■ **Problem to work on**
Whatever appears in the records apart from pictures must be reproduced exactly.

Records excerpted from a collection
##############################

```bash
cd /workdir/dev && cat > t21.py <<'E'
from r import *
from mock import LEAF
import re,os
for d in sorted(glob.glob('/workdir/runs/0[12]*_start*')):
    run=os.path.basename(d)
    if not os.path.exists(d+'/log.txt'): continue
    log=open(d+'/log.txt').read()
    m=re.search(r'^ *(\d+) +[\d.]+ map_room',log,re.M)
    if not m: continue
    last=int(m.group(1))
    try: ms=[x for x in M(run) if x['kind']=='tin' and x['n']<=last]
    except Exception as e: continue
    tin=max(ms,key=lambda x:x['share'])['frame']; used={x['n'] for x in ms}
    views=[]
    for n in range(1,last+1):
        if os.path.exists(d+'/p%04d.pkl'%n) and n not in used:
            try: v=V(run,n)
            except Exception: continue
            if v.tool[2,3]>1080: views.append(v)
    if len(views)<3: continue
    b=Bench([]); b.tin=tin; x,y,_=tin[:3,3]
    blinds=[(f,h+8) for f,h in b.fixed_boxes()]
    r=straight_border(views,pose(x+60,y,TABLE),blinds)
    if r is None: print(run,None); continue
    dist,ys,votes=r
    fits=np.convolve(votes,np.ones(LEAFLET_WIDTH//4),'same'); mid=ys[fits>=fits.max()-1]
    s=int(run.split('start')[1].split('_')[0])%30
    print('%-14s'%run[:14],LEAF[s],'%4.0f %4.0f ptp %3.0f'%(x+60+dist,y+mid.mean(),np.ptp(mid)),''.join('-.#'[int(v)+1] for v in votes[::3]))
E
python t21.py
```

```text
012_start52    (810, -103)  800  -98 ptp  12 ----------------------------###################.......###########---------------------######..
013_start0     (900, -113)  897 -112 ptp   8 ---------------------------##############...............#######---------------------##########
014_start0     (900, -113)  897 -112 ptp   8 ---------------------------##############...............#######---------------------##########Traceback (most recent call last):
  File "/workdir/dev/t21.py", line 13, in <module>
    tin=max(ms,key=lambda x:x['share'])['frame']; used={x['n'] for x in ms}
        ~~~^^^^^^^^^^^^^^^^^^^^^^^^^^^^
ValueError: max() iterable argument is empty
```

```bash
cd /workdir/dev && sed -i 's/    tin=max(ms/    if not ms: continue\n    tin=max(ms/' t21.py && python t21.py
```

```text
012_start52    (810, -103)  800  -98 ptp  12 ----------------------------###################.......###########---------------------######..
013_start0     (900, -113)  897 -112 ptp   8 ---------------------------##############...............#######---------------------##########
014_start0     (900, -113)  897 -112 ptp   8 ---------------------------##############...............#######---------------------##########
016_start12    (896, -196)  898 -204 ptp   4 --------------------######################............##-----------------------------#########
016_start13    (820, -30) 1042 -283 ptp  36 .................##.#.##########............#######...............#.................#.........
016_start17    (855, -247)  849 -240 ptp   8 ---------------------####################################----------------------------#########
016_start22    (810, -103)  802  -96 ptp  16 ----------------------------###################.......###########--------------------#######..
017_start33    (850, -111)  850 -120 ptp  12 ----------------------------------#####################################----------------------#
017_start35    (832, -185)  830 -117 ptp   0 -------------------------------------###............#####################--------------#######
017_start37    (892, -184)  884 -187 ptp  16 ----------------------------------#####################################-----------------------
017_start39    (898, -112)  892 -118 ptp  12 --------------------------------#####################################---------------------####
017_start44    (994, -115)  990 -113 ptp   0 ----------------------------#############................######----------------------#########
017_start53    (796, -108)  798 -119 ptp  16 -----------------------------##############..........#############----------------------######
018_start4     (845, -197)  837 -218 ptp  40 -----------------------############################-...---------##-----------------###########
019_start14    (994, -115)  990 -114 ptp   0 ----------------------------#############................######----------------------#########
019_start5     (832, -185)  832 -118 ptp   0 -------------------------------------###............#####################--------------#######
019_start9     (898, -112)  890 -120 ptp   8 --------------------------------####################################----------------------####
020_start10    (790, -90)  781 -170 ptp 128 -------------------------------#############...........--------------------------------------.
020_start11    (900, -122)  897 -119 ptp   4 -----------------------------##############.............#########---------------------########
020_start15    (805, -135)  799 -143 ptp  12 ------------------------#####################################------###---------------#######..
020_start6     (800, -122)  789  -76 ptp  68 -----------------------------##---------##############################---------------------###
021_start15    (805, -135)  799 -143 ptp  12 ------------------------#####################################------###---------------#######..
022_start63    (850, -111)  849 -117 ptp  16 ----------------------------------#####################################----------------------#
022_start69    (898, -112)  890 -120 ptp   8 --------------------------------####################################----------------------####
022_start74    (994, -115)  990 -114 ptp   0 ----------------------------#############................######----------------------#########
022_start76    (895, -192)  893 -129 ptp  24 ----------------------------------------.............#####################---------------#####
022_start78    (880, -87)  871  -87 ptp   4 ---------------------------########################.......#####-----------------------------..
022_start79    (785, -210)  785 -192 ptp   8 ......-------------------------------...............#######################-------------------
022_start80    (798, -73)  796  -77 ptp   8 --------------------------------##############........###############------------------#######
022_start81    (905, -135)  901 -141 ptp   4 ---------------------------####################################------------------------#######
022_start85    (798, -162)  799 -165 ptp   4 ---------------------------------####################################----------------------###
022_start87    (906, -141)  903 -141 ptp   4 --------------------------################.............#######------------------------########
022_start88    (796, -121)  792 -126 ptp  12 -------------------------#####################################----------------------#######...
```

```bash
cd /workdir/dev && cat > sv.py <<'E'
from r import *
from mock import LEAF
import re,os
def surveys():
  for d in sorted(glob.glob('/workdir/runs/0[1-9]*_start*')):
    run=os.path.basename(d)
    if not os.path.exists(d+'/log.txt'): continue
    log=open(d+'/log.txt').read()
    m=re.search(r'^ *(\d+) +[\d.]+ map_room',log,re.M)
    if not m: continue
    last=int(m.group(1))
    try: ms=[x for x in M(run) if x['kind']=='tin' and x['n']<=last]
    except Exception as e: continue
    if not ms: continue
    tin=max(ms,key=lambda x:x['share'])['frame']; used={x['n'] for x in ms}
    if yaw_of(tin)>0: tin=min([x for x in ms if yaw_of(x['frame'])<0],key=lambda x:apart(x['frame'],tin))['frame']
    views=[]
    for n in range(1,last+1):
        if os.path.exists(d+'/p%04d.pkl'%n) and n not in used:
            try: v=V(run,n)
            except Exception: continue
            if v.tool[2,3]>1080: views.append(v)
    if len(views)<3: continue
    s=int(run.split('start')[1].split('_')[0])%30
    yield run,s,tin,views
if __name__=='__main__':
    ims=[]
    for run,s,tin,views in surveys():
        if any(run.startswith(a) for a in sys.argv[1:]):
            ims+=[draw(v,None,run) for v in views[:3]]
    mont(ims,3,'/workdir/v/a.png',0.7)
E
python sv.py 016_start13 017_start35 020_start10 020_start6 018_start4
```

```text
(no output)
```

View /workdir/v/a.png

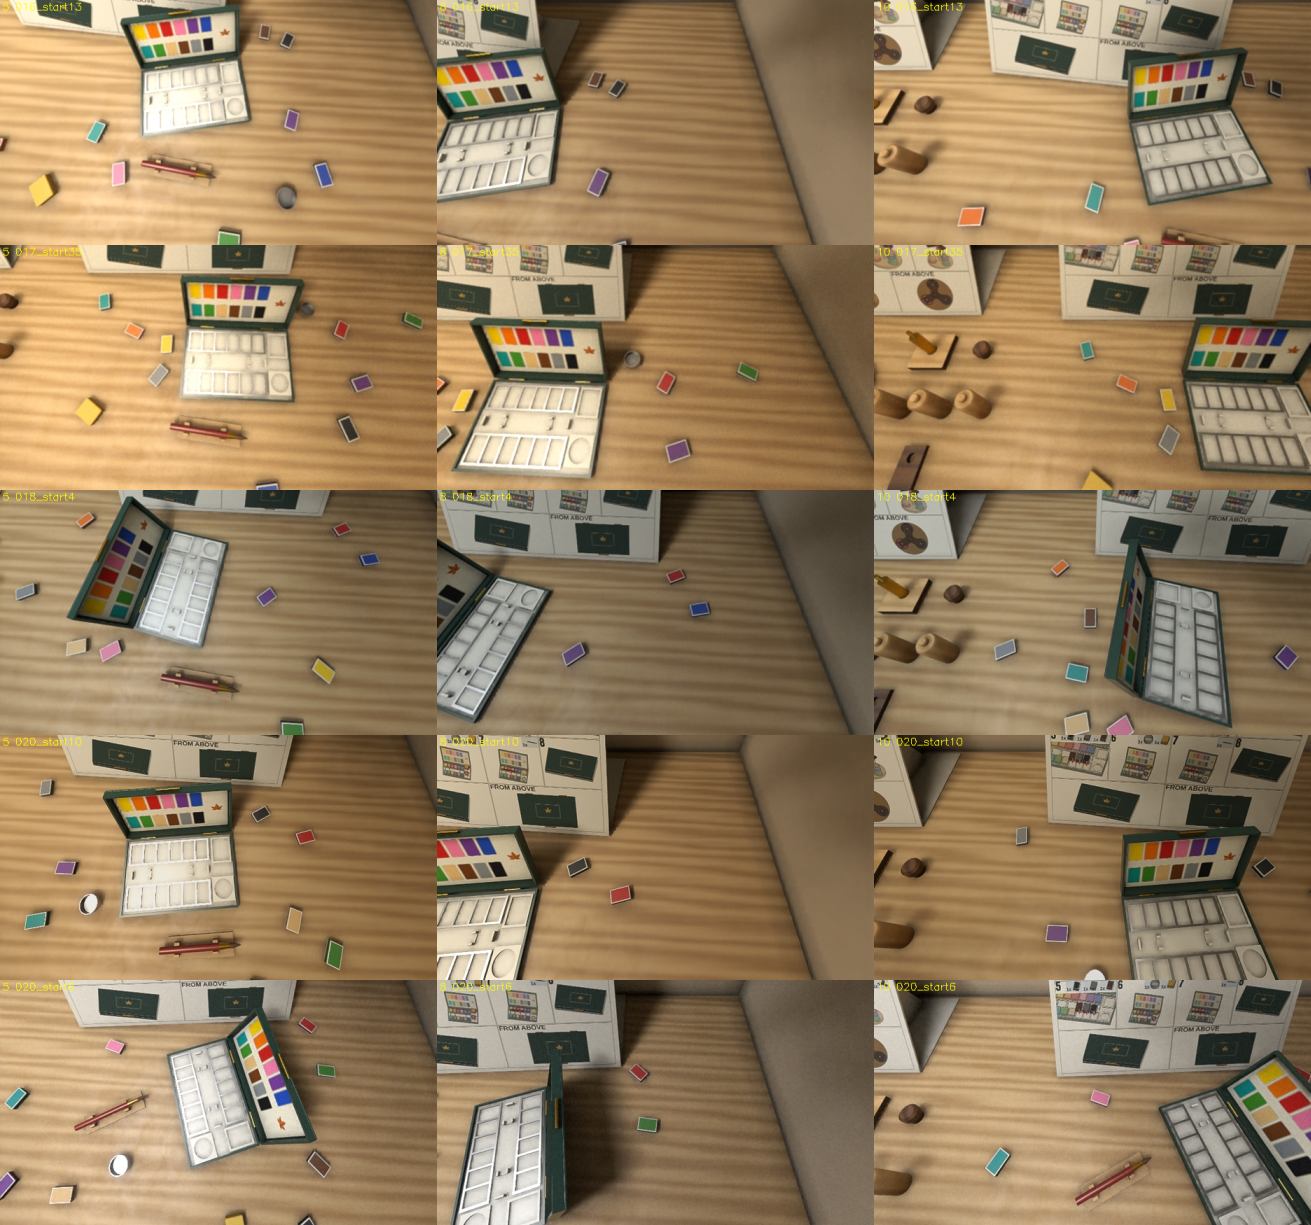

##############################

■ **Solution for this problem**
```bash
cd /workdir/dev && cat > t21.py <<'E'
from r import *
from mock import LEAF
import re,os
for d in sorted(glob.glob('/workdir/runs/0[12]*_start*')):
    run=os.path.basename(d)
    if not os.path.exists(d+'/log.txt'): continue
    log=open(d+'/log.txt').read()
    m=re.search(r'^ *(\d+) +[\d.]+ map_room',log,re.M)
    if not m: continue
    last=int(m.group(1))
    try: ms=[x for x in M(run) if x['kind']=='tin' and x['n']<=last]
    except Exception as e: continue
    tin=max(ms,key=lambda x:x['share'])['frame']; used={x['n'] for x in ms}
    views=[]
    for n in range(1,last+1):
        if os.path.exists(d+'/p%04d.pkl'%n) and n not in used:
            try: v=V(run,n)
            except Exception: continue
            if v.tool[2,3]>1080: views.append(v)
    if len(views)<3: continue
    b=Bench([]); b.tin=tin; x,y,_=tin[:3,3]
    blinds=[(f,h+8) for f,h in b.fixed_boxes()]
    r=straight_border(views,pose(x+60,y,TABLE),blinds)
    if r is None: print(run,None); continue
    dist,ys,votes=r
    fits=np.convolve(votes,np.ones(LEAFLET_WIDTH//4),'same'); mid=ys[fits>=fits.max()-1]
    s=int(run.split('start')[1].split('_')[0])%30
    print('%-14s'%run[:14],LEAF[s],'%4.0f %4.0f ptp %3.0f'%(x+60+dist,y+mid.mean(),np.ptp(mid)),''.join('-.#'[int(v)+1] for v in votes[::3]))
E
python t21.py
```

```text
012_start52    (810, -103)  800  -98 ptp  12 ----------------------------###################.......###########---------------------######..
013_start0     (900, -113)  897 -112 ptp   8 ---------------------------##############...............#######---------------------##########
014_start0     (900, -113)  897 -112 ptp   8 ---------------------------##############...............#######---------------------##########Traceback (most recent call last):
  File "/workdir/dev/t21.py", line 13, in <module>
    tin=max(ms,key=lambda x:x['share'])['frame']; used={x['n'] for x in ms}
        ~~~^^^^^^^^^^^^^^^^^^^^^^^^^^^^
ValueError: max() iterable argument is empty
```

```bash
cd /workdir/dev && sed -i 's/    tin=max(ms/    if not ms: continue\n    tin=max(ms/' t21.py && python t21.py
```

```text
012_start52    (810, -103)  800  -98 ptp  12 ----------------------------###################.......###########---------------------######..
013_start0     (900, -113)  897 -112 ptp   8 ---------------------------##############...............#######---------------------##########
014_start0     (900, -113)  897 -112 ptp   8 ---------------------------##############...............#######---------------------##########
016_start12    (896, -196)  898 -204 ptp   4 --------------------######################............##-----------------------------#########
016_start13    (820, -30) 1042 -283 ptp  36 .................##.#.##########............#######...............#.................#.........
016_start17    (855, -247)  849 -240 ptp   8 ---------------------####################################----------------------------#########
016_start22    (810, -103)  802  -96 ptp  16 ----------------------------###################.......###########--------------------#######..
017_start33    (850, -111)  850 -120 ptp  12 ----------------------------------#####################################----------------------#
017_start35    (832, -185)  830 -117 ptp   0 -------------------------------------###............#####################--------------#######
017_start37    (892, -184)  884 -187 ptp  16 ----------------------------------#####################################-----------------------
017_start39    (898, -112)  892 -118 ptp  12 --------------------------------#####################################---------------------####
017_start44    (994, -115)  990 -113 ptp   0 ----------------------------#############................######----------------------#########
017_start53    (796, -108)  798 -119 ptp  16 -----------------------------##############..........#############----------------------######
018_start4     (845, -197)  837 -218 ptp  40 -----------------------############################-...---------##-----------------###########
019_start14    (994, -115)  990 -114 ptp   0 ----------------------------#############................######----------------------#########
019_start5     (832, -185)  832 -118 ptp   0 -------------------------------------###............#####################--------------#######
019_start9     (898, -112)  890 -120 ptp   8 --------------------------------####################################----------------------####
020_start10    (790, -90)  781 -170 ptp 128 -------------------------------#############...........--------------------------------------.
020_start11    (900, -122)  897 -119 ptp   4 -----------------------------##############.............#########---------------------########
020_start15    (805, -135)  799 -143 ptp  12 ------------------------#####################################------###---------------#######..
020_start6     (800, -122)  789  -76 ptp  68 -----------------------------##---------##############################---------------------###
021_start15    (805, -135)  799 -143 ptp  12 ------------------------#####################################------###---------------#######..
022_start63    (850, -111)  849 -117 ptp  16 ----------------------------------#####################################----------------------#
022_start69    (898, -112)  890 -120 ptp   8 --------------------------------####################################----------------------####
022_start74    (994, -115)  990 -114 ptp   0 ----------------------------#############................######----------------------#########
022_start76    (895, -192)  893 -129 ptp  24 ----------------------------------------.............#####################---------------#####
022_start78    (880, -87)  871  -87 ptp   4 ---------------------------########################.......#####-----------------------------..
022_start79    (785, -210)  785 -192 ptp   8 ......-------------------------------...............#######################-------------------
022_start80    (798, -73)  796  -77 ptp   8 --------------------------------##############........###############------------------#######
022_start81    (905, -135)  901 -141 ptp   4 ---------------------------####################################------------------------#######
022_start85    (798, -162)  799 -165 ptp   4 ---------------------------------####################################----------------------###
022_start87    (906, -141)  903 -141 ptp   4 --------------------------################.............#######------------------------########
022_start88    (796, -121)  792 -126 ptp  12 -------------------------#####################################----------------------#######...
```

```bash
cd /workdir/dev && cat > sv.py <<'E'
from r import *
from mock import LEAF
import re,os
def surveys():
  for d in sorted(glob.glob('/workdir/runs/0[1-9]*_start*')):
    run=os.path.basename(d)
    if not os.path.exists(d+'/log.txt'): continue
    log=open(d+'/log.txt').read()
    m=re.search(r'^ *(\d+) +[\d.]+ map_room',log,re.M)
    if not m: continue
    last=int(m.group(1))
    try: ms=[x for x in M(run) if x['kind']=='tin' and x['n']<=last]
    except Exception as e: continue
    if not ms: continue
    tin=max(ms,key=lambda x:x['share'])['frame']; used={x['n'] for x in ms}
    if yaw_of(tin)>0: tin=min([x for x in ms if yaw_of(x['frame'])<0],key=lambda x:apart(x['frame'],tin))['frame']
    views=[]
    for n in range(1,last+1):
        if os.path.exists(d+'/p%04d.pkl'%n) and n not in used:
            try: v=V(run,n)
            except Exception: continue
            if v.tool[2,3]>1080: views.append(v)
    if len(views)<3: continue
    s=int(run.split('start')[1].split('_')[0])%30
    yield run,s,tin,views
if __name__=='__main__':
    ims=[]
    for run,s,tin,views in surveys():
        if any(run.startswith(a) for a in sys.argv[1:]):
            ims+=[draw(v,None,run) for v in views[:3]]
    mont(ims,3,'/workdir/v/a.png',0.7)
E
python sv.py 016_start13 017_start35 020_start10 020_start6 018_start4
```

```text
(no output)
```

View /workdir/v/a.png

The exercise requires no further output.